From above to bird predators the always dark backs look like shadow lines in their streambed rock jumbles. To bankside observers, on four feet or on two feet, they disappear beneath flexing currents’ water top mirrors.
And even for some fly fishers, who have a trout brought to hand, the fish itself is gone before it can be studied. About eight percent of trout releases die from the catch experience. For many adepts, and here at least I am an adept, each of our magic trout caught deserves its best chance to be in the ninety-two percent. And so, as good science advises, we unhook them fast as possible still in the water. Our trout are gone faster than our vision.

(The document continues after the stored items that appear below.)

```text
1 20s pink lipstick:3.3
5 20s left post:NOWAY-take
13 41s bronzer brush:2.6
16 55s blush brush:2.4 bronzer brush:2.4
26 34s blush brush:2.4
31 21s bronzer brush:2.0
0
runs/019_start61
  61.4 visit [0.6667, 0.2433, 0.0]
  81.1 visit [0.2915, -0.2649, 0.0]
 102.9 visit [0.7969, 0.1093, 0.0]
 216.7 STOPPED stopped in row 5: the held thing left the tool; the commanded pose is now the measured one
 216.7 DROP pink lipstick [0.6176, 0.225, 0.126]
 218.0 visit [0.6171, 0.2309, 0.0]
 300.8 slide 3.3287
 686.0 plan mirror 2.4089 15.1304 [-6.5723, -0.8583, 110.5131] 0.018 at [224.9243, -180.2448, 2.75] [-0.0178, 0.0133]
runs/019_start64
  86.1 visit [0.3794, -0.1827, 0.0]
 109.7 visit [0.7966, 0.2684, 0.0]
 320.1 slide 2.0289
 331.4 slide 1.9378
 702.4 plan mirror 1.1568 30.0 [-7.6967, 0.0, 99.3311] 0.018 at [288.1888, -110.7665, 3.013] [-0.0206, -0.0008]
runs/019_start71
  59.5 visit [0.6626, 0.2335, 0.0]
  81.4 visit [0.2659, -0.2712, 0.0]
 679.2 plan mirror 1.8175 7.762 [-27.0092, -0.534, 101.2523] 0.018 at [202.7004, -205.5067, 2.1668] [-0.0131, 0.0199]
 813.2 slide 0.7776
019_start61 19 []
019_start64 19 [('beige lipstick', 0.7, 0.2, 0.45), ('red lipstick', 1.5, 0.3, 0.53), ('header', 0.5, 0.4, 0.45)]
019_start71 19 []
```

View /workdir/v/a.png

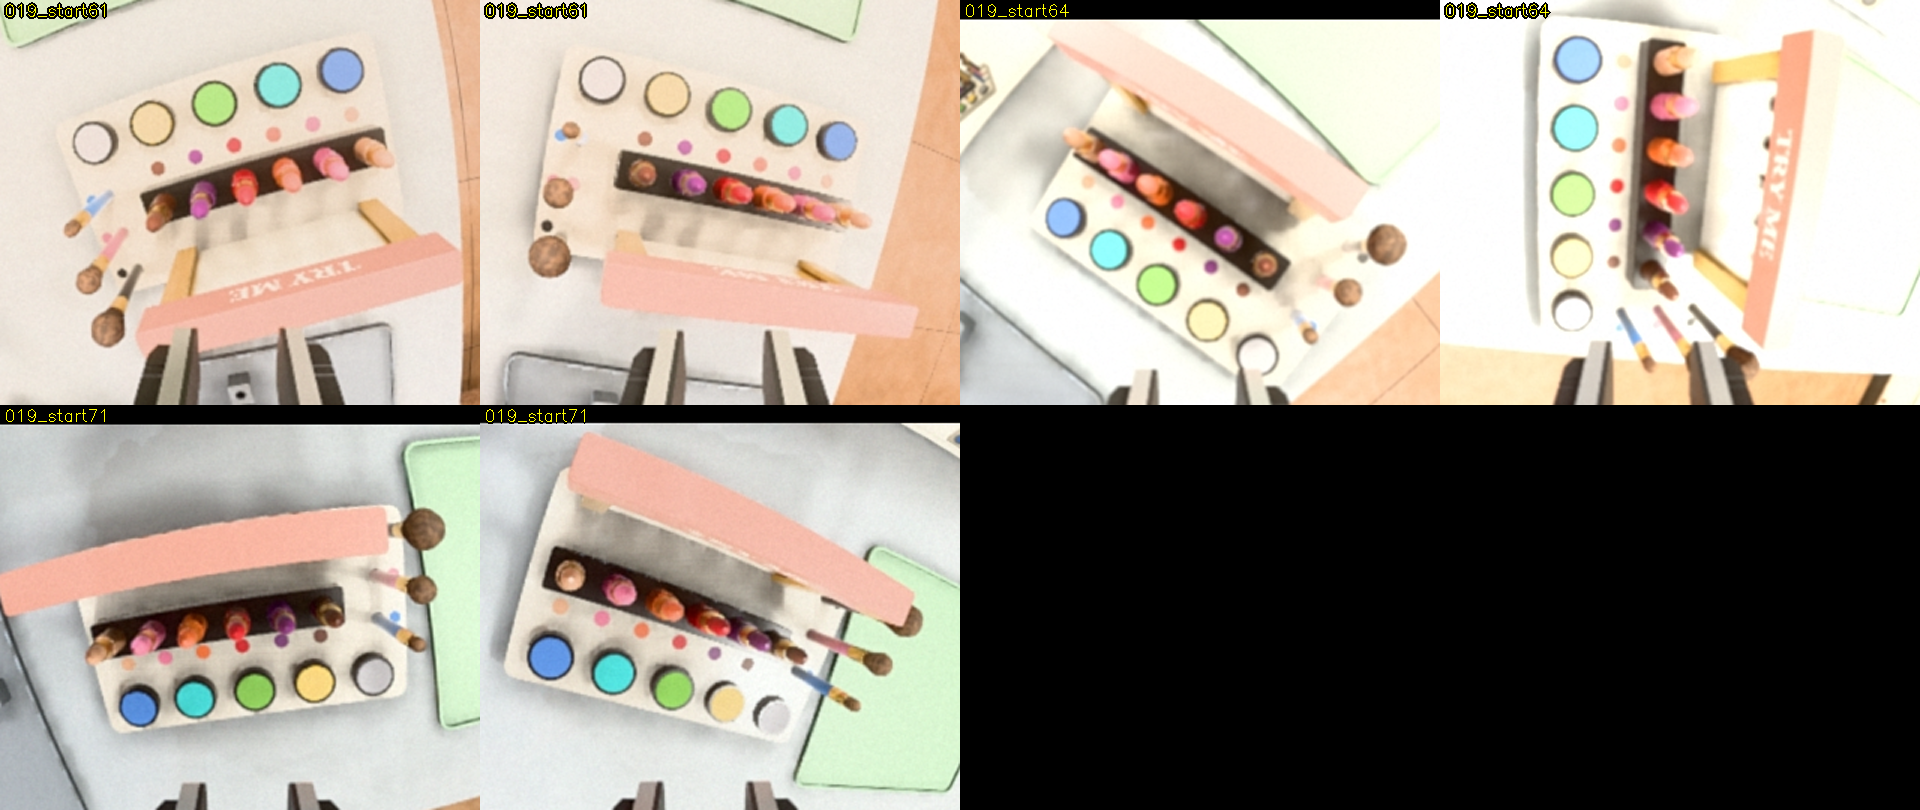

Frank in his first time in Ruin out fishing has not evolved to this code of conduct. He naturally wants to study his 18-inch surprisingly toothed first brown trout. Mid-day helpfully turns up light intensity for him. The fish is regarded as if a painting on a museum wall. The sun-yellow belly and ventral fins with white edge. Up at the back solid dark brown with brown-dot gray dorsal fin. And then there is the explosion of colors on its slab side—vivid to Frank though that would be dim in a trout’s range of color distinction. Colors arrayed distinctly as computer coding taps, a spangle of ruby-centered white aureole dots float spaced all along the flank as it shades from yellow up to gray up to brown. Dark-centered dots merge up into the solid dark ground of the fish cylinder’s top.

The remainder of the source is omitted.